When the university unveiled its $1.75 billion capital campaign in 2007, it allocated $300 million to build a 240000 sqft headquarters for the department on a site of about 98 acre. The new psychology building, Peretsman-Scully Hall opened in December, 2013. It is in the shape of a half-circle cylinder, and consists of five floors above general ground level and one floor below ground level. The department shares this space with the Princeton Neuroscience Institute. The complex houses state-of-the-art labs, faculty offices, and classrooms in an attempt to push the university to the forefront of neuroscience and behavioral science research.

==Psychology Library==

In 1963, the department moved to Green Hall; a room located next to the lobby in the first floor served as the department's academic library. In 1968, two more rooms were added to house monographs and journal stacks. In 1990, the third journal room was moved into the basement to accommodate compact shelving.
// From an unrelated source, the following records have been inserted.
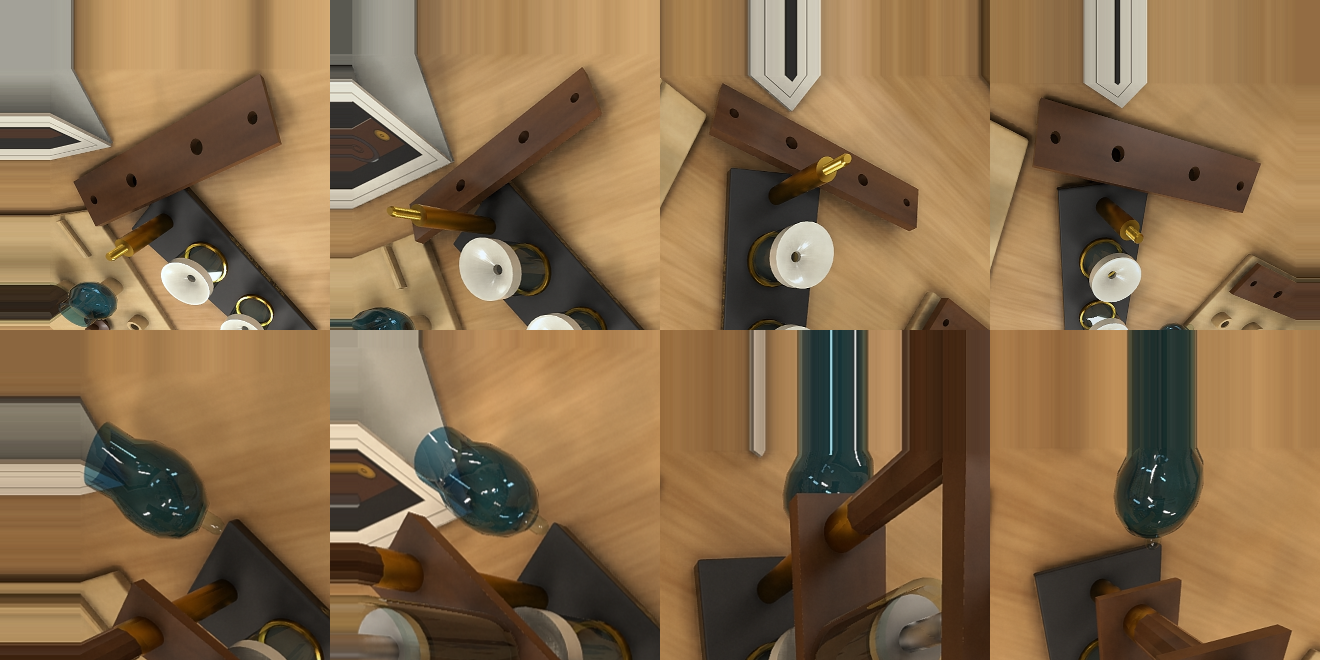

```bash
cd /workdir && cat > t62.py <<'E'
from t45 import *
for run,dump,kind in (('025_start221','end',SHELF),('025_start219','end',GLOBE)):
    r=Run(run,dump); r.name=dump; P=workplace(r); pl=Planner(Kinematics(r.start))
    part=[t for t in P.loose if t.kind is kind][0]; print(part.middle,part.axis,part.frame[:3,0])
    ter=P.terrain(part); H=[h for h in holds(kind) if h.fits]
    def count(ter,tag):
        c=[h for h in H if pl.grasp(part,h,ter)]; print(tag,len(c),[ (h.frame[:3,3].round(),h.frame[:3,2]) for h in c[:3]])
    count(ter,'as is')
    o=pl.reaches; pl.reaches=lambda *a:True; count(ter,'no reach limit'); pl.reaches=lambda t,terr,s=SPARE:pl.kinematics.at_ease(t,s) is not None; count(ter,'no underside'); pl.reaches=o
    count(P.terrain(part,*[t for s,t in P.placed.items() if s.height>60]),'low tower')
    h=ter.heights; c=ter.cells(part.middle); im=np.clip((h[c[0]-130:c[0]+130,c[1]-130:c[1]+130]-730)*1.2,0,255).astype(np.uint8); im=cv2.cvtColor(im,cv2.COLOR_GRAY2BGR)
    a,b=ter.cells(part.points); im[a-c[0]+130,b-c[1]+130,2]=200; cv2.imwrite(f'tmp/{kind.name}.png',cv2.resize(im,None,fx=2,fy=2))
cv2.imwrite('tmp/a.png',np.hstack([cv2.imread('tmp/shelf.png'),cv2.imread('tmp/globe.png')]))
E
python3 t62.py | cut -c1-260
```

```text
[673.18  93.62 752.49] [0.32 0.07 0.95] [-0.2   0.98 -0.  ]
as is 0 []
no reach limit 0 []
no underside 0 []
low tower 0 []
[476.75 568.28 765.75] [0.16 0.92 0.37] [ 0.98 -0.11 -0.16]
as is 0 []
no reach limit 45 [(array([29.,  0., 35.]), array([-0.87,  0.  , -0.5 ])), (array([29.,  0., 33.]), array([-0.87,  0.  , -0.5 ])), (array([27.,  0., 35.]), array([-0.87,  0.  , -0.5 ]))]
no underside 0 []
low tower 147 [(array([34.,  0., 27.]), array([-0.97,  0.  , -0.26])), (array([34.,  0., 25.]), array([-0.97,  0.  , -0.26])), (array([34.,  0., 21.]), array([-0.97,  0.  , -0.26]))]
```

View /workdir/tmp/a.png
The Psychology Library, a branch of Princeton University Library, underwent significant renovations in 2002. The basement room was no longer used because the library gained a Reading Room, which has become a popular study space for psychology concentrators. A ramp that leads to the second room was built to ease the reshelving of materials. A librarian's office was built next to one of the computer clusters.

As of 2006, the Psychology Library contains a large collection of material. The library's collections was moved to Lewis Library with the completion of Peretsman-Scully Hall.